Her:  And I’d be more than willing to do it for you if I didn’t have this one already.
            Keep in mind, they weren’t saying any of this.  They were asking the cook about the time, relationships, work, and numerous other unrelated topics.  And after three or four minutes the cook asks “Look, are you two going to order or not?”
            The male reporter looks at his counterpart in a happy, slightly naughty way and says “I’ll have a burger—hold the onions.”
            The woman chuckles, shakes her head, and says, “Make that two burgers, Joe—and you can put onions on them.”
            Any question who won that unspoken discussion?
            Subtext is the art of the conversation beneath the one your characters are having out loud.  It’s the flipside of on-the-nose dialogue.  That hidden meaning doesn’t have to be miles beneath the spoken one.  It also doesn’t have to be rich and elaborate and layered with exquisite meaning.  But in good dialogue, it’s almost always there.
            Here’s a couple of suggestions for some methods that can bring your dialogue up to the level of an sixty year old movie…
The Reverse—One of the simplest ways to use subtext is for a character to declare the exact opposite of what they really mean.  I’ve mentioned the show Keen Eddie a few times, where the two main characters would constantly yell “I hate you!” back and forth at each other.  At one point or another, we’ve all probably been in the position of saying something along the lines of “It’s okay, I really didn’t want the promotion.  It was too much work, anyway.”
            A lot of times the reverse is just sarcasm, because sarcasm is all about subtext.

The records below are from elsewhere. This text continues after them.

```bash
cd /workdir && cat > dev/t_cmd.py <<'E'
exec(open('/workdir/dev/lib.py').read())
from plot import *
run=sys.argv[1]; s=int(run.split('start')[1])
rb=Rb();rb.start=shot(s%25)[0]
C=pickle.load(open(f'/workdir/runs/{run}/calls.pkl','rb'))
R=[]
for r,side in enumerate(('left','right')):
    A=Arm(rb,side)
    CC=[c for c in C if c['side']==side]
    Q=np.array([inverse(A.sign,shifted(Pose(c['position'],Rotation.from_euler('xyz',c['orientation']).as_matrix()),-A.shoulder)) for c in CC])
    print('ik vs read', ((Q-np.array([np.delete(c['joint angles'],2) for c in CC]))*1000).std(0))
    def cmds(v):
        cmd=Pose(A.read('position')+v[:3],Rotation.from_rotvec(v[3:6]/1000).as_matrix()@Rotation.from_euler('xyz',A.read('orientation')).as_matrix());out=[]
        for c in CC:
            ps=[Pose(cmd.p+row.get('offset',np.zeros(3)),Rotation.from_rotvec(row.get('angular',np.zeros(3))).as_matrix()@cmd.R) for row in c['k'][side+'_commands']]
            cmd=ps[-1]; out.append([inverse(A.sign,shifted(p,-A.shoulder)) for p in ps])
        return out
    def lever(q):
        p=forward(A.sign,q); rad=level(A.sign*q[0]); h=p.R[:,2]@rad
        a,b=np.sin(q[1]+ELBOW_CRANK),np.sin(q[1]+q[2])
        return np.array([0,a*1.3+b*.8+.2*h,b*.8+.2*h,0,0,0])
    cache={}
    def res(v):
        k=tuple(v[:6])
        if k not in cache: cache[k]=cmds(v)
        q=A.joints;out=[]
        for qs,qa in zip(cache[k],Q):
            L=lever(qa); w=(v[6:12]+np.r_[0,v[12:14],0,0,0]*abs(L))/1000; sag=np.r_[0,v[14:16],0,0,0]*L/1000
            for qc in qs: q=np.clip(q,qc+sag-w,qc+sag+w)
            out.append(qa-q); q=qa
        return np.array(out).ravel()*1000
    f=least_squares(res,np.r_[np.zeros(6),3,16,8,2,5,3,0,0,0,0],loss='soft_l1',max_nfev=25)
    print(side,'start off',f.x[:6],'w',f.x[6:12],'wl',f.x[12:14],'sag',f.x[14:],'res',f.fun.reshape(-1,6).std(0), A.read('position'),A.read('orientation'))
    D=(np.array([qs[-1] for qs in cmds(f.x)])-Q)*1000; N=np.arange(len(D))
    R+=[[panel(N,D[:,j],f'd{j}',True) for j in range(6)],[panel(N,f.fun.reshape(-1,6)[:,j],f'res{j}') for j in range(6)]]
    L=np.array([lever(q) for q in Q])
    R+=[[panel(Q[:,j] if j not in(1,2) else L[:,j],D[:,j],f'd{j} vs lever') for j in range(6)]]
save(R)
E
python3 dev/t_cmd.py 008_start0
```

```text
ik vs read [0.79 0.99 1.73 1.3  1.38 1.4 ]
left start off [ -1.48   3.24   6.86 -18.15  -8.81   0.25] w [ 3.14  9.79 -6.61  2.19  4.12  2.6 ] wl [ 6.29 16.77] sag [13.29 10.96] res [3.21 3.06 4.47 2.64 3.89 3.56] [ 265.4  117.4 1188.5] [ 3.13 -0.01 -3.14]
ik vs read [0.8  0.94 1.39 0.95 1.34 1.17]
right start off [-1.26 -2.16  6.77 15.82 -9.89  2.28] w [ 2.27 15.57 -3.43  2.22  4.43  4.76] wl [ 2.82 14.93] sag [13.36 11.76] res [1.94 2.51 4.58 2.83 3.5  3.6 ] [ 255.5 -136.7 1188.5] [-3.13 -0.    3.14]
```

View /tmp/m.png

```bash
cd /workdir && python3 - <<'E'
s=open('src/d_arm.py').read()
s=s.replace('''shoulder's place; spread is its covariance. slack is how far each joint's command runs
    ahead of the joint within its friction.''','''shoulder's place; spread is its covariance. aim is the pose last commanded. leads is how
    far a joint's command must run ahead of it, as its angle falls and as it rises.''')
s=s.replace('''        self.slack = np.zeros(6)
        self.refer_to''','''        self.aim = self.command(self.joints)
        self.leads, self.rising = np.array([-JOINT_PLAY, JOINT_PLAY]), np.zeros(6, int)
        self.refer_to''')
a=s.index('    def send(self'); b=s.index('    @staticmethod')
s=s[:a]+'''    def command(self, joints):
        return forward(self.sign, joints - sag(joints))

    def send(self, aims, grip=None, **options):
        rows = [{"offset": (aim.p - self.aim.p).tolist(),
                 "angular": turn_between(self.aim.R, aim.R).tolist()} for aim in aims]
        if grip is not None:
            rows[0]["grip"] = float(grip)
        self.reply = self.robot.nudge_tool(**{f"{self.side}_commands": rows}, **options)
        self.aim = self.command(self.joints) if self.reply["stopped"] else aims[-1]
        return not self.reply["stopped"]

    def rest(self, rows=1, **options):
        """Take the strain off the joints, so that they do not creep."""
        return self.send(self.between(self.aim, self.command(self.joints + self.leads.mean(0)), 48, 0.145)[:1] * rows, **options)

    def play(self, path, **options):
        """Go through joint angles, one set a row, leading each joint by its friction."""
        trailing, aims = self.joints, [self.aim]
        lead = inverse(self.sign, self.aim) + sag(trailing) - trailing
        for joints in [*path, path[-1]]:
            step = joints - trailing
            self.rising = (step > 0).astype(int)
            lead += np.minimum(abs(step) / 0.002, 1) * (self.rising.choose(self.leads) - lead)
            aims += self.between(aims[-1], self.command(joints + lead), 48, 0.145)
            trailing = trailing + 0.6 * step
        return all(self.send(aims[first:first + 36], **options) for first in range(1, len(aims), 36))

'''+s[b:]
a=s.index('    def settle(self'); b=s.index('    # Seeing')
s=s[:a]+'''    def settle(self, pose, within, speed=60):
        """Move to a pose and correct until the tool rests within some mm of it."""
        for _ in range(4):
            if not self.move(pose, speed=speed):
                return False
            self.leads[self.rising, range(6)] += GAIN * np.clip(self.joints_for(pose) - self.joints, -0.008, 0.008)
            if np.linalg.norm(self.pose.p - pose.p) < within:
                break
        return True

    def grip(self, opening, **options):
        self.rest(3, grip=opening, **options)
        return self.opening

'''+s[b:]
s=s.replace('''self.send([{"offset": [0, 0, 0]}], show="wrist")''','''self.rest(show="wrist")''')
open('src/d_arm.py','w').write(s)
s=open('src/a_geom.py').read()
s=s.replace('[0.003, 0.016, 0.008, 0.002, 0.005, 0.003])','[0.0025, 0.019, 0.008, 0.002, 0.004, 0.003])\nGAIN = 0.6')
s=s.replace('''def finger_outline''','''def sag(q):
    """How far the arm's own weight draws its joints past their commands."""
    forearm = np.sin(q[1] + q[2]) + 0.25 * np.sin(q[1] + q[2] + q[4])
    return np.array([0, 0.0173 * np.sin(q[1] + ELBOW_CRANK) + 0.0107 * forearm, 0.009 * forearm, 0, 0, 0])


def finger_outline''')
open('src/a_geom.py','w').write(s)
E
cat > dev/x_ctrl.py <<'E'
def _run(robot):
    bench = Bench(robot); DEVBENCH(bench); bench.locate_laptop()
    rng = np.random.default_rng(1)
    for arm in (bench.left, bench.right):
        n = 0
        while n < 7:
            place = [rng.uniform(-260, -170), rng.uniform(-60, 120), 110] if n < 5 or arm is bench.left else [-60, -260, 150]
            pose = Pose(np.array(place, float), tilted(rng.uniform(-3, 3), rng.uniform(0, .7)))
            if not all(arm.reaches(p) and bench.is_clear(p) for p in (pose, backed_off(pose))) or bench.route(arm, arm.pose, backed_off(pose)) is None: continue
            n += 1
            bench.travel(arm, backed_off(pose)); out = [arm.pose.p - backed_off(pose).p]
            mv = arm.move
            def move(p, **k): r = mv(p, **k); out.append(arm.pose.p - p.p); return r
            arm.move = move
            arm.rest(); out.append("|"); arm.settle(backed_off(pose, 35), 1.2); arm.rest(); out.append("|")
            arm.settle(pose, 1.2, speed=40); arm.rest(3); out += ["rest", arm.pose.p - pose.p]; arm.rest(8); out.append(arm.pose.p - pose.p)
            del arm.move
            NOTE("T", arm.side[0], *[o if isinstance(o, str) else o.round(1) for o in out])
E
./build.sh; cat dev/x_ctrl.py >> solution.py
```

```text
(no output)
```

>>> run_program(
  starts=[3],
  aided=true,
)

Odds are all of us have made a suggestion where one of our friends has rolled their eyes and said “Oh, yeah, I’d love to do that.”  There’s a bit at the start of Roxanne (a movie loaded with subtext) where Daryl Hannah’s titular character is locked outside of her house wearing… well, nothing, and has to sneak her way to the nearby fire station for help.  When fire chief Charlie (Steve Martin) asks if she wants a coat or a blanket, she gives a nervous laugh and says “No, I really wanted to hang out nude in this bush in the freezing cold.”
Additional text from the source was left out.